Another advantage of this housing for desktop systems is that it’s not powered over USB-C, but from a neat mains adaptor. So it has a small fan, which seems fairly puny, but it’s essentially silent, and manually switchable from off to 100% on the rear of the enclosure. As these are SATA SSDs, the fan is unlikely to be needed: I’ve never noticed a compact external SATA SSD get in the slightest bit warm, unlike my Samsung X5 which gets quite warm even when sitting idle.

StarTech provides two cables, one which takes the Micro B socket on the back of the enclosure to USB-C, the other to USB-A. Best of all, the enclosure has lights! On its face are three LEDs, which show blue for power and each of the two SSDs, with the latter flashing red when transferring data.

The enclosure provides four hardware configurations for the drives: JBOD, which treats them as two separate disks, RAID 0 (striping), RAID 1 (mirroring), and SPAN, which turns the two into a single virtual drive. This is set not by a driver or utility which could cause support and compatibility issues, but with a pair of small switches on the back of the case.

I opted for JBOD, as one of the 1 TB SSDs had previously been the external SSD with the greater part of my Home folder on it, which I wanted to keep intact. I ensured that I not only had a Time Machine backup of that, but also made a copy of much of it to my Samsung X5 before shutting down, installing both disks in the enclosure, and trying it out.

I connected the enclosure to one of the USB-C ports on my iMac Pro, powered the enclosure and my external RAID up, and once all lights were blue, started the Mac up. Because there’s no software configuration for this enclosure, everything just worked. I formatted the new SSD inside it, and remembered to set Time Machine to back up that disk as well, as by default new disks get added to the exclude list in the Time Machine pane.

I used a Finder Alias rather than symbolic link from the old SSD to my main Home folder on my iMac Pro’s internal SSD. Because the name of the existing AFPS volume hadn’t changed when it was moved from its old external case to the new StarTech enclosure, macOS didn’t bat an eyelid and the alias worked fine, as would a symlink of course. If you reformat the disks to run as a RAID pair or spanned into a single virtual disk, you need to ensure that the volume name remains the same for previous aliases/links to continue to work.

Tested using Blackmagic Disk Speed Test, the two SSDs in the StarTech enclosure deliver almost identical performance to other similar SATA SSDs running over USB 3.1: they read at around 530 MB/s, and write at 470-500 MB/s. I’ve now doubled my external working storage without losing another USB-C port, and without the expense of a 2 TB SSD.

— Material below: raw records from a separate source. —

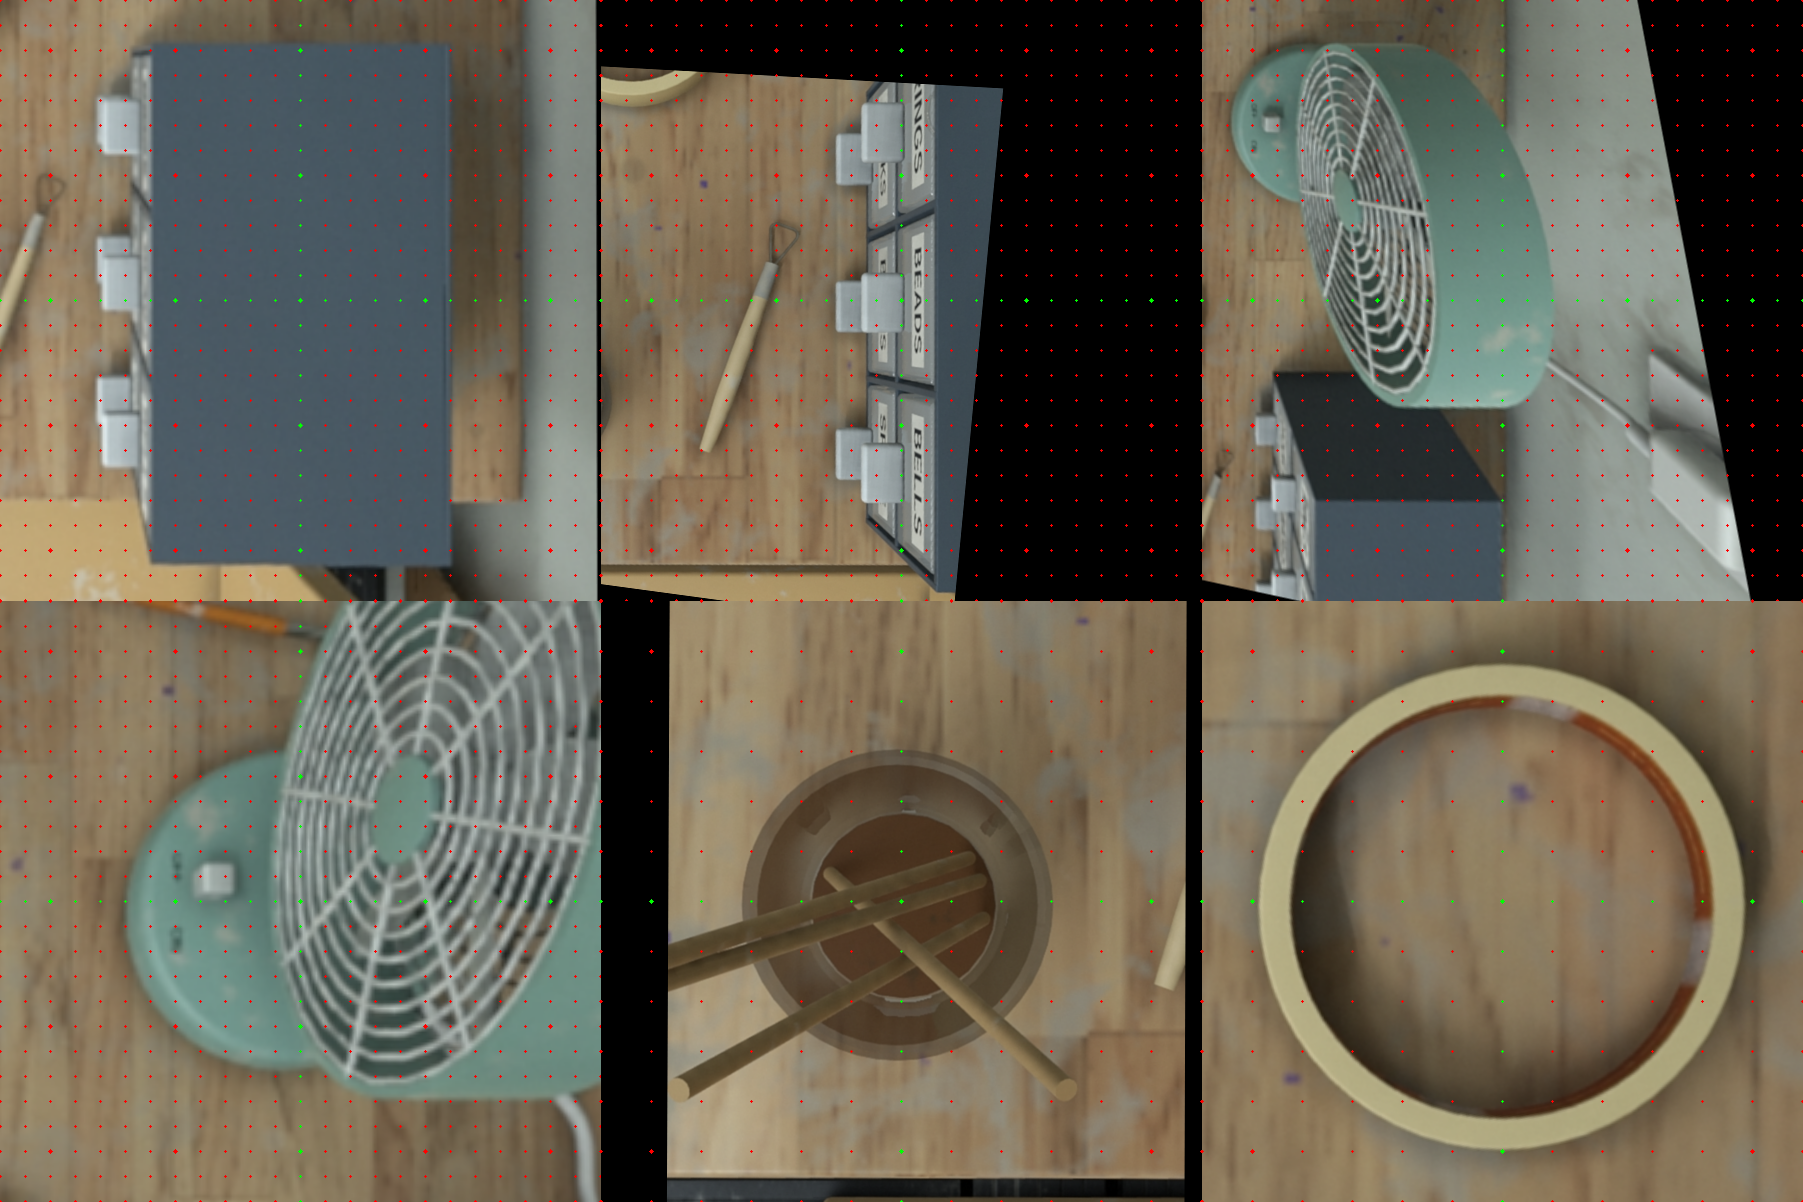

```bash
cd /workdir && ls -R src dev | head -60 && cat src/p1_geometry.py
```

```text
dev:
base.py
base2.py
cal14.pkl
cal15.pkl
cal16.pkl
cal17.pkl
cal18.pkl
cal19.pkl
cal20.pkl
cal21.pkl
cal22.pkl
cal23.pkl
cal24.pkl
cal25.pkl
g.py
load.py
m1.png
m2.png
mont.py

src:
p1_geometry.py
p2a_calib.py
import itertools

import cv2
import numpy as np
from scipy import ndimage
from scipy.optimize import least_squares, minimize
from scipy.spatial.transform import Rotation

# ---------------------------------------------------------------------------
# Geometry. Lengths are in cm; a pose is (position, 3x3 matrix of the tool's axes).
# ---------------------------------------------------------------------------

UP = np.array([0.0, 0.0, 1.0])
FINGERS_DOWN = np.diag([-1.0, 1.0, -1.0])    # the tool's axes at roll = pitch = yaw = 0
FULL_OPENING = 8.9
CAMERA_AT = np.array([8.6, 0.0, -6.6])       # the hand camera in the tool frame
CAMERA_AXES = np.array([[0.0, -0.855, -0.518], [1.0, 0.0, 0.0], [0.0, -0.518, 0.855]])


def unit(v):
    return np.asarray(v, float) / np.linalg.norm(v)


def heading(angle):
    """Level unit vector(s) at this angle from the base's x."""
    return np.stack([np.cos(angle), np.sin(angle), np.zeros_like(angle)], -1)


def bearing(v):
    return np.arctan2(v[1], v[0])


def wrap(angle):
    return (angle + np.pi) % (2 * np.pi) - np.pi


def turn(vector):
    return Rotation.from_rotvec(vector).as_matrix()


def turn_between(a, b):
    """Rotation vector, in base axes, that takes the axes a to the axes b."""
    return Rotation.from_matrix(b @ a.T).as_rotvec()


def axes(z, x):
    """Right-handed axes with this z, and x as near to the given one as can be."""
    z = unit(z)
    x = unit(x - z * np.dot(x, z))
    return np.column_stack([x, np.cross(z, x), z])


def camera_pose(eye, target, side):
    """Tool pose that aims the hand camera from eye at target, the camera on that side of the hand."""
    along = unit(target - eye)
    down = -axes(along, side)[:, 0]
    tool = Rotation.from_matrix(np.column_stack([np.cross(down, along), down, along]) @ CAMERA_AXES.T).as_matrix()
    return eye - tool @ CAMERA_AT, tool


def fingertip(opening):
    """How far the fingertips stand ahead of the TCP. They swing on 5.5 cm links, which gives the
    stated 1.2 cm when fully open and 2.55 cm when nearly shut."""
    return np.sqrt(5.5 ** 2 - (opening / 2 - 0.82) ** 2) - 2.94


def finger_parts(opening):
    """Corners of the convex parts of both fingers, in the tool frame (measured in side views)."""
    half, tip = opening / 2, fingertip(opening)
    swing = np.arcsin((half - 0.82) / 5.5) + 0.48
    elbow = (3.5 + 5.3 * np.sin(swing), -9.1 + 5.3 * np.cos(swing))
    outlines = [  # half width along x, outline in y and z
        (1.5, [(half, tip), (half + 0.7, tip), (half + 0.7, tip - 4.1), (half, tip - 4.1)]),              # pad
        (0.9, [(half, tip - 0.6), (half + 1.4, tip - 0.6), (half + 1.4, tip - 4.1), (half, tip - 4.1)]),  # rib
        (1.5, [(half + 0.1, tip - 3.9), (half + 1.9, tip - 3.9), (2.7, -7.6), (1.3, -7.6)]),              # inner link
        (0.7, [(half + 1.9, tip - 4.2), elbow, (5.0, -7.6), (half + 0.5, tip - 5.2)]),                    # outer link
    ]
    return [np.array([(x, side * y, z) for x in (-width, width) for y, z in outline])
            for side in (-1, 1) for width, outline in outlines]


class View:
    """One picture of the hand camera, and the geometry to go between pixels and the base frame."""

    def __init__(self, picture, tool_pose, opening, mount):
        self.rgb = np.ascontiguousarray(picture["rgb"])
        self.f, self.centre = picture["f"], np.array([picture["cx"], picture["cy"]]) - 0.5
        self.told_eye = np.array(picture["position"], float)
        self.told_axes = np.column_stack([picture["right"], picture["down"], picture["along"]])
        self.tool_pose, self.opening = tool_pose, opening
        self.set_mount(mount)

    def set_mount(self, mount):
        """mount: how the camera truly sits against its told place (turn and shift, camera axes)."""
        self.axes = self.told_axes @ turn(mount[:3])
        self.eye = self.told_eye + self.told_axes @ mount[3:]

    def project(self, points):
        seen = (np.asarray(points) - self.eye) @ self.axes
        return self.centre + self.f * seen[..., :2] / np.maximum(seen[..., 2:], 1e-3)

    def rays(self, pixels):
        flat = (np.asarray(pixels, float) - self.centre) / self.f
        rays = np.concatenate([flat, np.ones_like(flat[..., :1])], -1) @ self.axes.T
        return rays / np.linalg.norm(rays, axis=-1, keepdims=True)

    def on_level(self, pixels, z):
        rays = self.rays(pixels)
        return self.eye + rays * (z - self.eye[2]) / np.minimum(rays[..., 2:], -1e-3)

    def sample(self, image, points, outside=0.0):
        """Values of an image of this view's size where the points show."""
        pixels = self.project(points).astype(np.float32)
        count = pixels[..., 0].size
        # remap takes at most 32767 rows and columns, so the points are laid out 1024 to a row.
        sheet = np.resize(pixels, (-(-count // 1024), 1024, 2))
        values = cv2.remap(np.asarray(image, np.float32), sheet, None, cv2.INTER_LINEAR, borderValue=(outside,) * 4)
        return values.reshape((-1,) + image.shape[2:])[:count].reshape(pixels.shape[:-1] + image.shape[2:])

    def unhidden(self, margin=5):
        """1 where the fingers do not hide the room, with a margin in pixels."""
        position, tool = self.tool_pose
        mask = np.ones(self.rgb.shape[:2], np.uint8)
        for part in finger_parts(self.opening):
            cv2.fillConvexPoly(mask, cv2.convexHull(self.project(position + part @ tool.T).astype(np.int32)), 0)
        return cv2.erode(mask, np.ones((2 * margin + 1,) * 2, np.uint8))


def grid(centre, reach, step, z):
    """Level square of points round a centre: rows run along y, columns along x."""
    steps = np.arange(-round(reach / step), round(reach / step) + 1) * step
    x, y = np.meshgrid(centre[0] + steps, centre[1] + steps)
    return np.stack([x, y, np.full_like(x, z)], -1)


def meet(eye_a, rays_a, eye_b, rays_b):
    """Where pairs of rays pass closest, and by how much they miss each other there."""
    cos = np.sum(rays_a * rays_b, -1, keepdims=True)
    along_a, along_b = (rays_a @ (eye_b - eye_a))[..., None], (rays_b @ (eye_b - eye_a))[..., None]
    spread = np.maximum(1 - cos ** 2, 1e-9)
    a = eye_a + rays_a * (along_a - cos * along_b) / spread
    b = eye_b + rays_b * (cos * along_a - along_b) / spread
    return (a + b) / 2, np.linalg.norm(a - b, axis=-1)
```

Had the StarTech enclosure not offered its RAID and SPAN options, configuring the two drives as one would have been more tricky. Unlike some file systems, such as ZFS, APFS isn’t designed to span physical disks. AppleRAID, as offered by RAID sets in Disk Utility, has some significant limitations, notably the fact that you can’t boot from a RAID set. However, in addition to RAID levels 0 and 1, it does offer the option to concatenate physical disks into one. My preferred software option would have been SoftRAID, but it neither supports spanning nor APFS, although the latter is coming soon in version 6.

So for the moment, unless you use hardware support for spanning or RAID 0, as offered in this StarTech enclosure, a multi-disk system will deliver multiple volumes rather than using the drives together as a single disk, which seems surprisingly primitive for a mature operating system like macOS.